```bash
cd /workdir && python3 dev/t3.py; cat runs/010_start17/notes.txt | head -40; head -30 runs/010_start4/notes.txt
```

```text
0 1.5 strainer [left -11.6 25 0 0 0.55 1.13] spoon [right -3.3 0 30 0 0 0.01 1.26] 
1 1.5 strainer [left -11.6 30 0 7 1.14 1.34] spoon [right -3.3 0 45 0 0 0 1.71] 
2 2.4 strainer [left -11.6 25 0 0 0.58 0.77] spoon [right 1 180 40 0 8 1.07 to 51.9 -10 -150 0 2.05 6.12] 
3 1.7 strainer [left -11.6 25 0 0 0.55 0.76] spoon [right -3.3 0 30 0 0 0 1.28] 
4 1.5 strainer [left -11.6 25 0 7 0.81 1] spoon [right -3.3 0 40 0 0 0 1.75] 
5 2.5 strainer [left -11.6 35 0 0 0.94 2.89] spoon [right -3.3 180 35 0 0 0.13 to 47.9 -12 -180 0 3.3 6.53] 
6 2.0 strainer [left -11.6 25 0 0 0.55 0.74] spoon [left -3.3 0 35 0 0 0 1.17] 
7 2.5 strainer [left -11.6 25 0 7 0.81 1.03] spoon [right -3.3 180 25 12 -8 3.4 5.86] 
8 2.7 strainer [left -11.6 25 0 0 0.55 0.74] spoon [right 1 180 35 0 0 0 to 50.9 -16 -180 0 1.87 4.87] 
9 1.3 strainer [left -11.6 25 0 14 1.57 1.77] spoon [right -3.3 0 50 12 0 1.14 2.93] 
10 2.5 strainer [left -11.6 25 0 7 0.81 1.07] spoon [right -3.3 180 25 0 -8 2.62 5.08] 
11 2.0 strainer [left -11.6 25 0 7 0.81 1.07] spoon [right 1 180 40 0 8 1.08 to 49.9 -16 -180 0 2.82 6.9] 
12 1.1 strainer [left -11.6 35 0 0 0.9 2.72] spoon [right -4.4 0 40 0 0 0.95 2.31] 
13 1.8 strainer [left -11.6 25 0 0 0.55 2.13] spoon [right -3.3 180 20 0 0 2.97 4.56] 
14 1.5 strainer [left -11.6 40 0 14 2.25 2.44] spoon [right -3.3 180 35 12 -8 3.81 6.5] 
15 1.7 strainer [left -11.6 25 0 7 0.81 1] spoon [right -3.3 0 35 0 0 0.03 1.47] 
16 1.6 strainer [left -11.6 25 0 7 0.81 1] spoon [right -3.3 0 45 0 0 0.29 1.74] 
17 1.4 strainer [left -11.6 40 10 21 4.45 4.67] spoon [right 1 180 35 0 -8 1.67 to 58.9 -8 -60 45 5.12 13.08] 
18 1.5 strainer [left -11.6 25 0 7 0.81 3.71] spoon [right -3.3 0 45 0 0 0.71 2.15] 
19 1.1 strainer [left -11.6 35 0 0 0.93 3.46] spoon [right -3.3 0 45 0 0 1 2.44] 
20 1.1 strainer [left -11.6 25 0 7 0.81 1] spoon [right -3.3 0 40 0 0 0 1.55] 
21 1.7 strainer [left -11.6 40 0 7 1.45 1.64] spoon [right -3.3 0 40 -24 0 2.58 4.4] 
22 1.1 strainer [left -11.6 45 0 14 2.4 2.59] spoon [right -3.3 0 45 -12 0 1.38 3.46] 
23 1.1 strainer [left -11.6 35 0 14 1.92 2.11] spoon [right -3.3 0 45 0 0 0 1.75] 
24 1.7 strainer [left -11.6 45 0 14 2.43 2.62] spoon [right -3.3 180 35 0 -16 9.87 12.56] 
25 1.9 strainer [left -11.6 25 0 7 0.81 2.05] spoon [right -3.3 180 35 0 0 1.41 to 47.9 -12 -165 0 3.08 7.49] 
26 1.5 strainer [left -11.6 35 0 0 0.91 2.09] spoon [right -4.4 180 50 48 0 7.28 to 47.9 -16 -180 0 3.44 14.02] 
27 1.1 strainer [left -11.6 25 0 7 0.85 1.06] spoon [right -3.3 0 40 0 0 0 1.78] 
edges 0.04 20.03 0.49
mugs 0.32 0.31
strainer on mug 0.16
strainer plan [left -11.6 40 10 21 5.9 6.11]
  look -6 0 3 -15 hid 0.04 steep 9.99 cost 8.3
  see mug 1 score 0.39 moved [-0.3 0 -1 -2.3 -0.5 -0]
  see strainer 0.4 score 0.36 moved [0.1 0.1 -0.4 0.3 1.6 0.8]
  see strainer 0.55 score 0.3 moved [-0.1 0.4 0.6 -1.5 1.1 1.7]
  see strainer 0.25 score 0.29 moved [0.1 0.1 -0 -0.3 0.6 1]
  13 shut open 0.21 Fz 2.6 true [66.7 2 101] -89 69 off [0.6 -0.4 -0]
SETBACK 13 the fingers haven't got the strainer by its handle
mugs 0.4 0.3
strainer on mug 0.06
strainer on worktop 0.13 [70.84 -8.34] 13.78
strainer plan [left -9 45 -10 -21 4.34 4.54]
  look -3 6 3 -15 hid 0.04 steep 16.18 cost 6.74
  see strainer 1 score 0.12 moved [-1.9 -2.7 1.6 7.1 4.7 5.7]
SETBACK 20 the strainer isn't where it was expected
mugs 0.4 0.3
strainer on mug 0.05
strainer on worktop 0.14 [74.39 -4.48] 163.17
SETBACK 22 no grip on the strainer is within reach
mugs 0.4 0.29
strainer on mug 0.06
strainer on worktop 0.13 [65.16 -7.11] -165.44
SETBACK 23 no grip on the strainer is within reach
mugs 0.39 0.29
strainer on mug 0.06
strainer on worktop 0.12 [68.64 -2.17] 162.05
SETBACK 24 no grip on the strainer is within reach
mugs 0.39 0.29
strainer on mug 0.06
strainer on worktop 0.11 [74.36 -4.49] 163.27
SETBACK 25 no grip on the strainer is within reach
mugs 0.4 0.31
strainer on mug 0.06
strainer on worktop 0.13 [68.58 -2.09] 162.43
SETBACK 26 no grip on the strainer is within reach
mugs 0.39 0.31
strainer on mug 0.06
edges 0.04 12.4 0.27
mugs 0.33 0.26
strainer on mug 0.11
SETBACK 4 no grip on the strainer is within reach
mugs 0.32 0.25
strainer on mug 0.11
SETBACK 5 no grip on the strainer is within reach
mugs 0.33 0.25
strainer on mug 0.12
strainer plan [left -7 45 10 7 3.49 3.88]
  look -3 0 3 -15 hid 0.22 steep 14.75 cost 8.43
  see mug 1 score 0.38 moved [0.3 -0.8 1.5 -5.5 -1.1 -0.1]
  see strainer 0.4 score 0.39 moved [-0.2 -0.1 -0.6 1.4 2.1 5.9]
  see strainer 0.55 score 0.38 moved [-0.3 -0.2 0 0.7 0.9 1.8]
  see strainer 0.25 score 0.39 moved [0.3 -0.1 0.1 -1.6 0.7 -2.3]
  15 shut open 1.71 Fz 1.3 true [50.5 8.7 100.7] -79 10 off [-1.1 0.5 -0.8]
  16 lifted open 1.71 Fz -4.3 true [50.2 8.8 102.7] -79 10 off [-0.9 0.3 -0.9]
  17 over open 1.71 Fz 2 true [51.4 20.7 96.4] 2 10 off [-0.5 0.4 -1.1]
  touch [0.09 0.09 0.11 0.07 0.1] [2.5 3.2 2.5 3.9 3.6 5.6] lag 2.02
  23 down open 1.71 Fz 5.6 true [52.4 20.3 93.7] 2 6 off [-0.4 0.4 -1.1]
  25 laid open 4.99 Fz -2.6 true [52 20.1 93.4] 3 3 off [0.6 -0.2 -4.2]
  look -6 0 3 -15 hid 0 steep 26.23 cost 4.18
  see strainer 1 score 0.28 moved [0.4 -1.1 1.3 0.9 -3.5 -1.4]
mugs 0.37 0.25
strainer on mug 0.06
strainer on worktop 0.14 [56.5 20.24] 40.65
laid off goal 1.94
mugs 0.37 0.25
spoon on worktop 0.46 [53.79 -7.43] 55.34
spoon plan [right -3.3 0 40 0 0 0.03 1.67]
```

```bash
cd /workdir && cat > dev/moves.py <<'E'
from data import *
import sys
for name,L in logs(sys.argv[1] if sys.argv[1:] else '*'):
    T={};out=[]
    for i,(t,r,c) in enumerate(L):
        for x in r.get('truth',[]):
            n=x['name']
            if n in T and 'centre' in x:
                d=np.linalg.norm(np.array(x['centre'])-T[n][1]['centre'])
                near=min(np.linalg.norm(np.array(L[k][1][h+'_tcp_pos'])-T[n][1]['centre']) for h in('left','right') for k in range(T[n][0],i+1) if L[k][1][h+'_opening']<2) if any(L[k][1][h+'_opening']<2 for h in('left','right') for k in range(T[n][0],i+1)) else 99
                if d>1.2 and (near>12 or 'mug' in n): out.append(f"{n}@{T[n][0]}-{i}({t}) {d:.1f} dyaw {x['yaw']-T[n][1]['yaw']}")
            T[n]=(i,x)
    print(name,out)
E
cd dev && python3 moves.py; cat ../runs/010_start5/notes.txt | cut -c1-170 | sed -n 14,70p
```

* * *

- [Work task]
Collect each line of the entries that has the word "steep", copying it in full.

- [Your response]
  look -6 0 3 -15 hid 0.04 steep 9.99 cost 8.3
  look -3 6 3 -15 hid 0.04 steep 16.18 cost 6.74
  look -3 0 3 -15 hid 0.22 steep 14.75 cost 8.43
  look -6 0 3 -15 hid 0 steep 26.23 cost 4.18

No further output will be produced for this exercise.